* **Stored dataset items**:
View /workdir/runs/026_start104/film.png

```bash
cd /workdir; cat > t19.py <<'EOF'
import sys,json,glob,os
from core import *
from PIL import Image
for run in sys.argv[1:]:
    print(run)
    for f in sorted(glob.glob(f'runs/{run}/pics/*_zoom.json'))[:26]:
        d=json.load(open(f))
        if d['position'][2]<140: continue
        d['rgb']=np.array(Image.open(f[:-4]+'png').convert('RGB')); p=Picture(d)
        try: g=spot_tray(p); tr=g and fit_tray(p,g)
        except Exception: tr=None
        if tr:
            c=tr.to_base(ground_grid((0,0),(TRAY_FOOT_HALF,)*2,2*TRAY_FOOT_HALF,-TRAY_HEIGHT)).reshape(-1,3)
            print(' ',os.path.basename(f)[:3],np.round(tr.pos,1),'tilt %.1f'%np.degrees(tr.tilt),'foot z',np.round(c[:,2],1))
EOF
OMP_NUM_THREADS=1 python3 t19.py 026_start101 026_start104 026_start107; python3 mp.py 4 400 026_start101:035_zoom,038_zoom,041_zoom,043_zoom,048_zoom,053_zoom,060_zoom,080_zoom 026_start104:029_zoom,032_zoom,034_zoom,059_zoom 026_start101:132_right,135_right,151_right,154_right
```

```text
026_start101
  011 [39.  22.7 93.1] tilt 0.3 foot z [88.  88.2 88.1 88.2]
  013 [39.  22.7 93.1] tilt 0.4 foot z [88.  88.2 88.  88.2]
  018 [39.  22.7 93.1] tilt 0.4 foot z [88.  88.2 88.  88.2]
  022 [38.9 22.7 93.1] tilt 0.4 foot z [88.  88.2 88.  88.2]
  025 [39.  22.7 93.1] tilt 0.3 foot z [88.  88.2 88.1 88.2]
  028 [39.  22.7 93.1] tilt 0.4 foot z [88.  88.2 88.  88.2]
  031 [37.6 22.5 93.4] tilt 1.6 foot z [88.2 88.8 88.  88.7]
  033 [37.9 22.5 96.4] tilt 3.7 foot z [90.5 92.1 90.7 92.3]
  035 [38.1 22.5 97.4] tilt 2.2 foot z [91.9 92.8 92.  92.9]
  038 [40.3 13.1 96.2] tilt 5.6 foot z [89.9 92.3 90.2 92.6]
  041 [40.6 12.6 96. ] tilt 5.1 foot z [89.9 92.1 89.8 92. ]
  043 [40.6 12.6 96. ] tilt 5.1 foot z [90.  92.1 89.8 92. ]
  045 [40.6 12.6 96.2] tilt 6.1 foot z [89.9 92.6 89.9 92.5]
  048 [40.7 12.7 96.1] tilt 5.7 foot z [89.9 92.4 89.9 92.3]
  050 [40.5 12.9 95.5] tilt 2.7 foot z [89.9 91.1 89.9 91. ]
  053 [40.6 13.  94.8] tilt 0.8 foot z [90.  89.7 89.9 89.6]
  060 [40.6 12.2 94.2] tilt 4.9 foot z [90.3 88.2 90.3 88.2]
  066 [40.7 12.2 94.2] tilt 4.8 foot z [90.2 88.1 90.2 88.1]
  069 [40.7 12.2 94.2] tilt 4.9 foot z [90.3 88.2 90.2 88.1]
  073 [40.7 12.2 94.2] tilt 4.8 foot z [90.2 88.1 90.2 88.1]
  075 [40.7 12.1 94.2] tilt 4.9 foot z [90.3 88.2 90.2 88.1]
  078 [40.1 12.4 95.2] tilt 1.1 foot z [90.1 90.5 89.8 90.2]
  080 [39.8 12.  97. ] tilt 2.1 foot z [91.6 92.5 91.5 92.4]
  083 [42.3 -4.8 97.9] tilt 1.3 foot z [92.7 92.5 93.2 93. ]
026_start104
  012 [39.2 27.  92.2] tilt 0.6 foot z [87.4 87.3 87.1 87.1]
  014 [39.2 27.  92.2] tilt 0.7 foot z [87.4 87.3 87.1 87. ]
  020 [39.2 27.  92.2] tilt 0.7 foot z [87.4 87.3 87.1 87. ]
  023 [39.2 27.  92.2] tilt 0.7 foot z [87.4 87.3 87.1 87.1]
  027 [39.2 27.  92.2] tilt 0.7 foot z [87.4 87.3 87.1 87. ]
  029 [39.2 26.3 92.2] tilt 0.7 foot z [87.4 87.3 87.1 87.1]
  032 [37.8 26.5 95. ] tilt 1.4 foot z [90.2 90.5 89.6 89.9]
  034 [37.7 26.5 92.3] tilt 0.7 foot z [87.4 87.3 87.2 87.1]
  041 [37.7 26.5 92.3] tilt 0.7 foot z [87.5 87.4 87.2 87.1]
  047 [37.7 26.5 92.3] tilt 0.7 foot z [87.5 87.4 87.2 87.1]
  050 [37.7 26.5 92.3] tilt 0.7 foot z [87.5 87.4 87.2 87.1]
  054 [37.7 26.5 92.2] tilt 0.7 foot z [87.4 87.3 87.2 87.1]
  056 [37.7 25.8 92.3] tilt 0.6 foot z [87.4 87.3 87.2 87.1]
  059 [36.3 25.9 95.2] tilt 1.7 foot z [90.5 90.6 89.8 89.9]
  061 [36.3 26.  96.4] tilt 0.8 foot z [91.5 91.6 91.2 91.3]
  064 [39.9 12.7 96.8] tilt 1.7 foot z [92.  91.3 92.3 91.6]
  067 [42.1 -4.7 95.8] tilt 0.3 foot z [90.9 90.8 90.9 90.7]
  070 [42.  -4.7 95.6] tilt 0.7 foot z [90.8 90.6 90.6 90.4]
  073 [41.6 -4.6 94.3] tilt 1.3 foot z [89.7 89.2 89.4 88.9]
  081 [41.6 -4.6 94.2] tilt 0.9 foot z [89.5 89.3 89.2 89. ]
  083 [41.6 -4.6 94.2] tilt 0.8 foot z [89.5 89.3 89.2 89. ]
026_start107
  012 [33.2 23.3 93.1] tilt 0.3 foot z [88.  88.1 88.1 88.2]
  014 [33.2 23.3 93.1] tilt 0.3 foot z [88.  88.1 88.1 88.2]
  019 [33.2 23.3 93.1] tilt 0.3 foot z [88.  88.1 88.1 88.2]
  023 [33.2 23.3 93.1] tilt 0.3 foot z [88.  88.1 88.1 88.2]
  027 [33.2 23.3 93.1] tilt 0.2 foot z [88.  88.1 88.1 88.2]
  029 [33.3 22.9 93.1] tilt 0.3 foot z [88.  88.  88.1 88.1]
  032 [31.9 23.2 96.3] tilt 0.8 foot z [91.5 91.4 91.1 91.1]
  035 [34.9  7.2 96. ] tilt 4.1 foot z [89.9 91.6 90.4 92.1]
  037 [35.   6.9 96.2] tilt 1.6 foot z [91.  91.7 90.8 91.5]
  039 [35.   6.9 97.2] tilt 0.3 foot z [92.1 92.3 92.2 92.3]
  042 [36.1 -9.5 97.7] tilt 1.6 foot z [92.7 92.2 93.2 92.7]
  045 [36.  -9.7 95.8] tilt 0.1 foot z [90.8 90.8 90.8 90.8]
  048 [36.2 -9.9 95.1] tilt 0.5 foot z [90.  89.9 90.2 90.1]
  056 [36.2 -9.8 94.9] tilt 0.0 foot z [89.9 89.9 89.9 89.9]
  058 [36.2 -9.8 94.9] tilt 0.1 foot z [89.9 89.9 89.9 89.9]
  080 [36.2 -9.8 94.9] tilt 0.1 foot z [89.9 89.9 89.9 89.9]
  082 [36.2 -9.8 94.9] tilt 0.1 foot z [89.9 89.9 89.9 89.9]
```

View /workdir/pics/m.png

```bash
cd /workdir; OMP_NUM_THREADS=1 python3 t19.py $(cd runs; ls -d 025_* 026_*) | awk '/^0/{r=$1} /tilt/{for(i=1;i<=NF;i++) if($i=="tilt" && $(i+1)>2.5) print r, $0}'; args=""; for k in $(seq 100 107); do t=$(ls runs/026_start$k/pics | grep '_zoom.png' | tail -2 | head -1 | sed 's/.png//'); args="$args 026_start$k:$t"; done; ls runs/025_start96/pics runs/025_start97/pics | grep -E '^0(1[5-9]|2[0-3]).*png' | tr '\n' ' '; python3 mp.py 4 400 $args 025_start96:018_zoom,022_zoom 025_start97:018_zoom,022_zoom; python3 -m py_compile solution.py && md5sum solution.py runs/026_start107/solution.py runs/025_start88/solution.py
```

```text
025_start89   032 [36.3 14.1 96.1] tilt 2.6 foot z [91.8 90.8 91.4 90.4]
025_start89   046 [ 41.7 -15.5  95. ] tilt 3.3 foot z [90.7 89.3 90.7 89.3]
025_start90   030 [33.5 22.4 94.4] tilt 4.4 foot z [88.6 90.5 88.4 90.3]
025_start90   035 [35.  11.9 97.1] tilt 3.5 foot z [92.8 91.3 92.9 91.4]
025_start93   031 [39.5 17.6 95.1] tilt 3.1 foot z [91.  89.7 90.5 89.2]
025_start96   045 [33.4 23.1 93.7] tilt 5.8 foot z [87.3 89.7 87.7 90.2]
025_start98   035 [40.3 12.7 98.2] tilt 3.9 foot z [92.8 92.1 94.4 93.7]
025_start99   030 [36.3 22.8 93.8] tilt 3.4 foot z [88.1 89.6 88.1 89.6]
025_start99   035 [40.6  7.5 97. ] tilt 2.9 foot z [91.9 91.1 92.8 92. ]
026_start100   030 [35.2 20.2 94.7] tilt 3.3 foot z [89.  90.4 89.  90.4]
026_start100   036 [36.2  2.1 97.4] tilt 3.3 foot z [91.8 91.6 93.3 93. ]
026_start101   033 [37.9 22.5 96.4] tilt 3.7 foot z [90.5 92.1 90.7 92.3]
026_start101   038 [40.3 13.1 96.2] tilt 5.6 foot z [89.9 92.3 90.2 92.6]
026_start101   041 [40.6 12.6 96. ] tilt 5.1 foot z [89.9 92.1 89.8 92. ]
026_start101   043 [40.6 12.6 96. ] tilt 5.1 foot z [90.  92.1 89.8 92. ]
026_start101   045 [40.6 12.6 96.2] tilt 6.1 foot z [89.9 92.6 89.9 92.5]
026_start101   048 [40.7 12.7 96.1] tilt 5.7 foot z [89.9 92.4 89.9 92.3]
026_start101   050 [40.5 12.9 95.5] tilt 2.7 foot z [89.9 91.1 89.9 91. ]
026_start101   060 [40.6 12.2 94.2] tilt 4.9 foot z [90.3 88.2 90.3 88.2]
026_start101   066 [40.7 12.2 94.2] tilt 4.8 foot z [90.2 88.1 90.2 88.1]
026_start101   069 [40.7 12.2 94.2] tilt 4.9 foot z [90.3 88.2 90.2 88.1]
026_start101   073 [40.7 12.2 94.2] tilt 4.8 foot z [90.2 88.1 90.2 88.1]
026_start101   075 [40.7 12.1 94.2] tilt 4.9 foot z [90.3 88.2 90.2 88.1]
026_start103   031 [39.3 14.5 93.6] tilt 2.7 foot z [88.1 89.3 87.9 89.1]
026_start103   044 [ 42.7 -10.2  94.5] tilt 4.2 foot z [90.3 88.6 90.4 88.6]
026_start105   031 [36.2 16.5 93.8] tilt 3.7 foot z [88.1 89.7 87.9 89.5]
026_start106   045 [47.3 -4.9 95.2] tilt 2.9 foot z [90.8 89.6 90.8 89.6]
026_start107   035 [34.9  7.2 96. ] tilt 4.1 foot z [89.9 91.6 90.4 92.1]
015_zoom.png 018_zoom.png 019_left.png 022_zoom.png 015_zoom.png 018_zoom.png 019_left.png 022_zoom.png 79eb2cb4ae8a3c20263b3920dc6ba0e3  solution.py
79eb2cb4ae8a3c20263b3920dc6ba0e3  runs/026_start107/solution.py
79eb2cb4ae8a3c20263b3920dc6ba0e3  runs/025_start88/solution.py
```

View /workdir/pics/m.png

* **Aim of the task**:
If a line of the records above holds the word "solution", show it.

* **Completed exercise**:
cd /workdir; OMP_NUM_THREADS=1 python3 t19.py $(cd runs; ls -d 025_* 026_*) | awk '/^0/{r=$1} /tilt/{for(i=1;i<=NF;i++) if($i=="tilt" && $(i+1)>2.5) print r, $0}'; args=""; for k in $(seq 100 107); do t=$(ls runs/026_start$k/pics | grep '_zoom.png' | tail -2 | head -1 | sed 's/.png//'); args="$args 026_start$k:$t"; done; ls runs/025_start96/pics runs/025_start97/pics | grep -E '^0(1[5-9]|2[0-3]).*png' | tr '\n' ' '; python3 mp.py 4 400 $args 025_start96:018_zoom,022_zoom 025_start97:018_zoom,022_zoom; python3 -m py_compile solution.py && md5sum solution.py runs/026_start107/solution.py runs/025_start88/solution.py
015_zoom.png 018_zoom.png 019_left.png 022_zoom.png 015_zoom.png 018_zoom.png 019_left.png 022_zoom.png 79eb2cb4ae8a3c20263b3920dc6ba0e3  solution.py
79eb2cb4ae8a3c20263b3920dc6ba0e3  runs/026_start107/solution.py
79eb2cb4ae8a3c20263b3920dc6ba0e3  runs/025_start88/solution.py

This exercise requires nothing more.